派遣社員向けに「同一労働同一賃金」について弁護士が解説!

「働き方改革関連法」の成立に伴い、2020年4月1日に施行された改正労働者派遣法第30条の3に基づく「同一労働同一賃金」のルールが、2021年4月以降は企業規模を問わず適用されています。

本記事では、派遣社員の方に向けて「同一労働同一賃金」の原則及び、その原則のもとでの派遣社員の待遇や、派遣社員にとってのメリットとデメリット等について弁護士が解説します。

1. 同一労働同一賃金とは

同一労働同一賃金とは、同一企業・団体における正規雇用労働者(正社員:無期雇用のフルタイム労働者)と非正規雇用労働者(有期雇用労働者、パートタイム労働者、派遣労働者)との間の不合理な待遇差を禁止するルールです。
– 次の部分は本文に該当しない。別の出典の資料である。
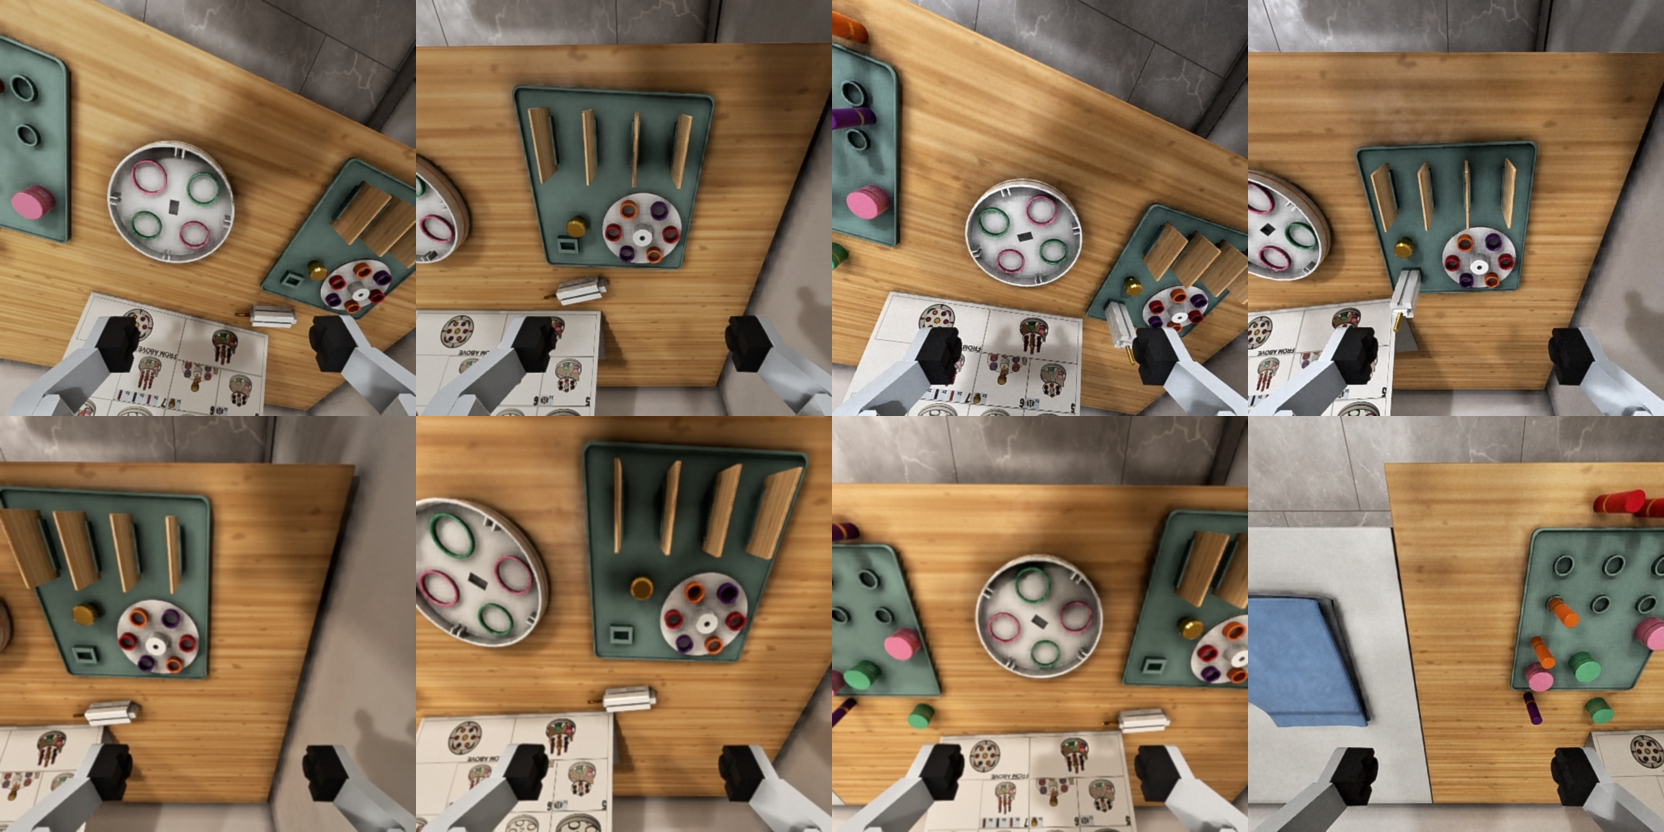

派遣労働者との関係では、派遣労働者が派遣先の正社員と①業務上の責任 ②業務負担 ③配置転換の有無等 が同等である場合には、派遣元企業は派遣労働者に対して派遣先の正社員と同等の待遇を与える義務が生じます。

正社員と非正規社員は、実際に行っている仕事の内容がほとんど同じであるということはよくあります。

それにもかかわらず、正社員の方が多くの賃金・手当を受け取っていたり、正社員にのみ賞与が支給される、正社員だけが会社の福利厚生施設やサービスを利用できる等の待遇差が設けられていることが多くあります。

このような正社員と非正規従業員との待遇差は、非正規労働者に低賃金・低待遇での労働を強いるという労働者側の不利益を生んでいるだけでなく、労働市場の硬直化をもたらし、経済を停滞させる一因になっているともいえます。

そこで、以前から提唱されていた「同一労働同一賃金」の原則を法規化することにより、正社員と非正規従業員の不合理な待遇差を解消するともに非正規労働者の待遇を改善することが意図されています。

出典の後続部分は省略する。